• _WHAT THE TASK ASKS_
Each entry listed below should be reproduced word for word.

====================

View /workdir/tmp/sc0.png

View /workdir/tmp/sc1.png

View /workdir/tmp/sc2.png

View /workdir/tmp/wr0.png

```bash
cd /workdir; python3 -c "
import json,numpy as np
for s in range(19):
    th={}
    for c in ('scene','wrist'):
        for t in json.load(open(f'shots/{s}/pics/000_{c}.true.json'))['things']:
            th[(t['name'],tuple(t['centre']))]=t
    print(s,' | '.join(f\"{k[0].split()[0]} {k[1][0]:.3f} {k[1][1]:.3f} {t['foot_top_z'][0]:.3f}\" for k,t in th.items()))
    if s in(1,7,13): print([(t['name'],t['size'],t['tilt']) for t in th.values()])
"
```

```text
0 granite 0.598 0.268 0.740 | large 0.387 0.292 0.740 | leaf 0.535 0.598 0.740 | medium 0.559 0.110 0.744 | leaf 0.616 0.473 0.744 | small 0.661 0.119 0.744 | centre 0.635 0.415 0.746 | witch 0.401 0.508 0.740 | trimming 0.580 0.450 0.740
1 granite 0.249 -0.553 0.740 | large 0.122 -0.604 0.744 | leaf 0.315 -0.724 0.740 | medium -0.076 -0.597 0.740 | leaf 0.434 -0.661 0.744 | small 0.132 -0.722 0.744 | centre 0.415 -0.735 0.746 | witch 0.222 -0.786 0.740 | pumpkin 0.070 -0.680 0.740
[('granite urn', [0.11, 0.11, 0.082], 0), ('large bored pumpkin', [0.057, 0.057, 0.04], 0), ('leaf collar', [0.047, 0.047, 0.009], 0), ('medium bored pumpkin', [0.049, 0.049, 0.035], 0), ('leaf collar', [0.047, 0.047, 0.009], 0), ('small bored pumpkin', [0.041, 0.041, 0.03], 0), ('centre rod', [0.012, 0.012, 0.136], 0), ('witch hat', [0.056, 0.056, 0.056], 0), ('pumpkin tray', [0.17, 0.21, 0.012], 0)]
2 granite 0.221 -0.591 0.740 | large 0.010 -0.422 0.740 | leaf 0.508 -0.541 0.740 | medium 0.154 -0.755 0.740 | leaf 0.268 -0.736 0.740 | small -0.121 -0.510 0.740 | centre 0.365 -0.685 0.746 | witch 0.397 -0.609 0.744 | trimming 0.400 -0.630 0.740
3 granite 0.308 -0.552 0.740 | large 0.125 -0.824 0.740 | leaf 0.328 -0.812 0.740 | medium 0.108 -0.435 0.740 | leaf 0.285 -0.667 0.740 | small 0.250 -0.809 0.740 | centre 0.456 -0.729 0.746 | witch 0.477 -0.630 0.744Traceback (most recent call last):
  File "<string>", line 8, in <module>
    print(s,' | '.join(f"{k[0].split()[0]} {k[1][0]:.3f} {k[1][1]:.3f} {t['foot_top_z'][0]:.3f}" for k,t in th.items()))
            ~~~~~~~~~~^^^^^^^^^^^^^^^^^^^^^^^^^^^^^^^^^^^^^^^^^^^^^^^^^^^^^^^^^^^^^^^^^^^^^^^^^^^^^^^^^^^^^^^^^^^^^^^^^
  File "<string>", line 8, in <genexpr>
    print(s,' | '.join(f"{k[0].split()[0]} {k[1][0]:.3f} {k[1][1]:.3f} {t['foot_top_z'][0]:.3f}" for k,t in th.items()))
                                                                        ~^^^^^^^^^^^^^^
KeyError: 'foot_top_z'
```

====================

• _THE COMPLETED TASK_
View /workdir/tmp/sc0.png

View /workdir/tmp/sc1.png

View /workdir/tmp/sc2.png

View /workdir/tmp/wr0.png

```bash
cd /workdir; python3 -c "
import json,numpy as np
for s in range(19):
    th={}
    for c in ('scene','wrist'):
        for t in json.load(open(f'shots/{s}/pics/000_{c}.true.json'))['things']:
            th[(t['name'],tuple(t['centre']))]=t
    print(s,' | '.join(f\"{k[0].split()[0]} {k[1][0]:.3f} {k[1][1]:.3f} {t['foot_top_z'][0]:.3f}\" for k,t in th.items()))
    if s in(1,7,13): print([(t['name'],t['size'],t['tilt']) for t in th.values()])
"
```

```text
0 granite 0.598 0.268 0.740 | large 0.387 0.292 0.740 | leaf 0.535 0.598 0.740 | medium 0.559 0.110 0.744 | leaf 0.616 0.473 0.744 | small 0.661 0.119 0.744 | centre 0.635 0.415 0.746 | witch 0.401 0.508 0.740 | trimming 0.580 0.450 0.740
1 granite 0.249 -0.553 0.740 | large 0.122 -0.604 0.744 | leaf 0.315 -0.724 0.740 | medium -0.076 -0.597 0.740 | leaf 0.434 -0.661 0.744 | small 0.132 -0.722 0.744 | centre 0.415 -0.735 0.746 | witch 0.222 -0.786 0.740 | pumpkin 0.070 -0.680 0.740
[('granite urn', [0.11, 0.11, 0.082], 0), ('large bored pumpkin', [0.057, 0.057, 0.04], 0), ('leaf collar', [0.047, 0.047, 0.009], 0), ('medium bored pumpkin', [0.049, 0.049, 0.035], 0), ('leaf collar', [0.047, 0.047, 0.009], 0), ('small bored pumpkin', [0.041, 0.041, 0.03], 0), ('centre rod', [0.012, 0.012, 0.136], 0), ('witch hat', [0.056, 0.056, 0.056], 0), ('pumpkin tray', [0.17, 0.21, 0.012], 0)]
2 granite 0.221 -0.591 0.740 | large 0.010 -0.422 0.740 | leaf 0.508 -0.541 0.740 | medium 0.154 -0.755 0.740 | leaf 0.268 -0.736 0.740 | small -0.121 -0.510 0.740 | centre 0.365 -0.685 0.746 | witch 0.397 -0.609 0.744 | trimming 0.400 -0.630 0.740
3 granite 0.308 -0.552 0.740 | large 0.125 -0.824 0.740 | leaf 0.328 -0.812 0.740 | medium 0.108 -0.435 0.740 | leaf 0.285 -0.667 0.740 | small 0.250 -0.809 0.740 | centre 0.456 -0.729 0.746 | witch 0.477 -0.630 0.744Traceback (most recent call last):
  File "<string>", line 8, in <module>
    print(s,' | '.join(f"{k[0].split()[0]} {k[1][0]:.3f} {k[1][1]:.3f} {t['foot_top_z'][0]:.3f}" for k,t in th.items()))
            ~~~~~~~~~~^^^^^^^^^^^^^^^^^^^^^^^^^^^^^^^^^^^^^^^^^^^^^^^^^^^^^^^^^^^^^^^^^^^^^^^^^^^^^^^^^^^^^^^^^^^^^^^^^
  File "<string>", line 8, in <genexpr>
    print(s,' | '.join(f"{k[0].split()[0]} {k[1][0]:.3f} {k[1][1]:.3f} {t['foot_top_z'][0]:.3f}" for k,t in th.items()))
                                                                        ~^^^^^^^^^^^^^^
KeyError: 'foot_top_z'
```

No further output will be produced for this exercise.